The accidental mystery is the rarest but is one of my favorites. *g* Jenny Cruisie often writes them–though Tell Me Lies has a murder plot that might be a central mystery if written by someone else, but the ignorance of the main character about the mystery for a large part of the book and the fact that she really doesn’t care much about the murder victim (however much she might be expected to under normal circumstances) makes it a true accidental mystery. If the main characters are entirely ignorant of any diabolical schemes for a large part of the story, then until the moment of revelation, the story is often an accidental mystery that transforms into either a central or an incidental mystery at the moment of revelation.
I’ve only used one of these–the accidental mystery. I had a story that needed most of the emphasis on the characters and their interactions but also needed a mystery-like crisis, so the accidental mystery fit the bill perfectly. One curious characteristic of accidental mysteries is that often, if you know it’s a mystery from the start and don’t get swept up in the character’s assuptions, these mysteries tend to be fairly straightforward, and, in fact, can get away with being the most simplistic. But that’s not the point to these mysteries.

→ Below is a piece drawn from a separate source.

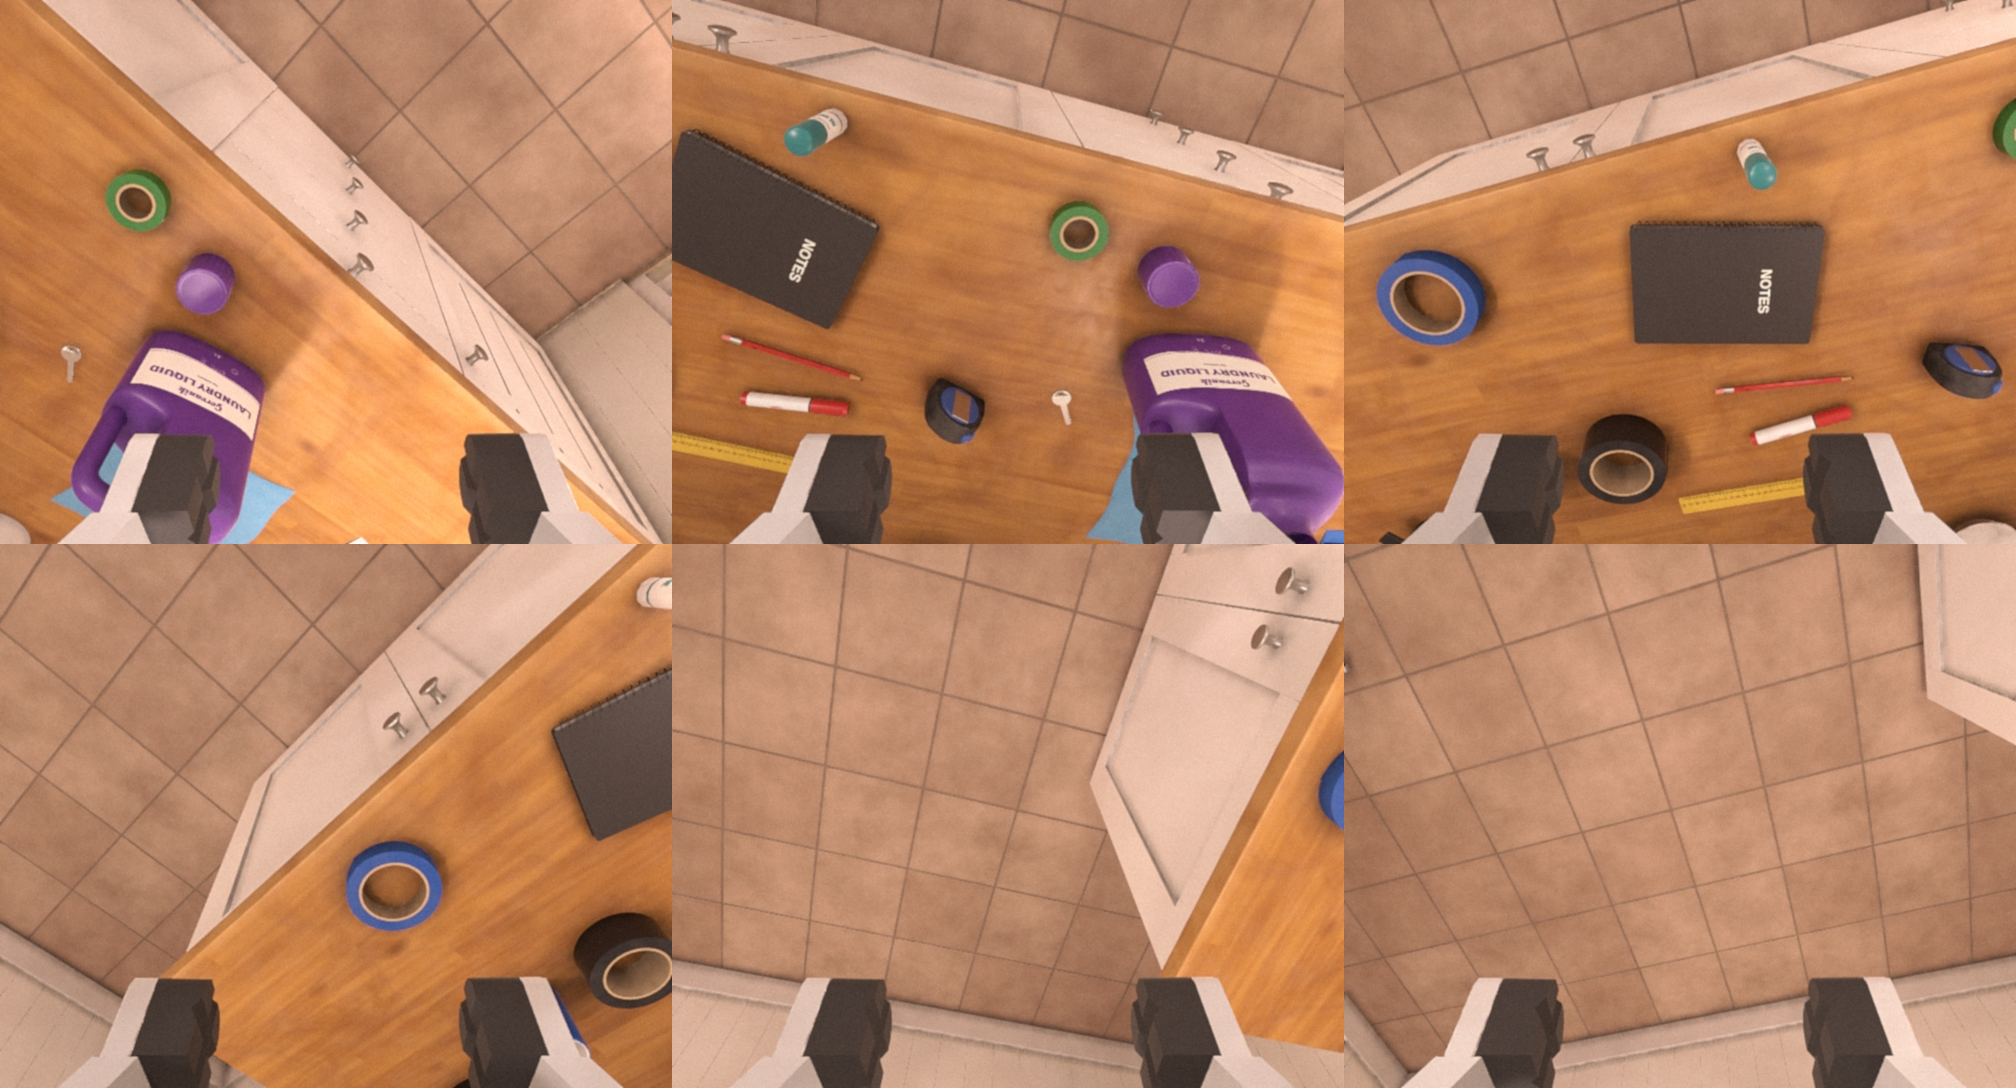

The characters’ ignorance of the presence of the mystery at all means that, though the pieces are usually all laid out, the reader isn’t led to puzzle over themto figure out a known ‘whodunit’ but to discover the truth with the same sort of surprise that the character does. And then go, “Of COURSE!” That’s the trick to writing accidental mysteries. It must be obvious enough that readers see it clearly in retrospect yet written in such a way that the mystery takes the readers by surprise. You can’t always be successful, of course. In my accidental mystery, about 5% of readers guessed it immediately and about 5% thought that the solution came out of the blue and had no support whatsoever. *g* But the beauty to the accidental mystery is that even if it doesn’t work for someone, the story can still work just fine.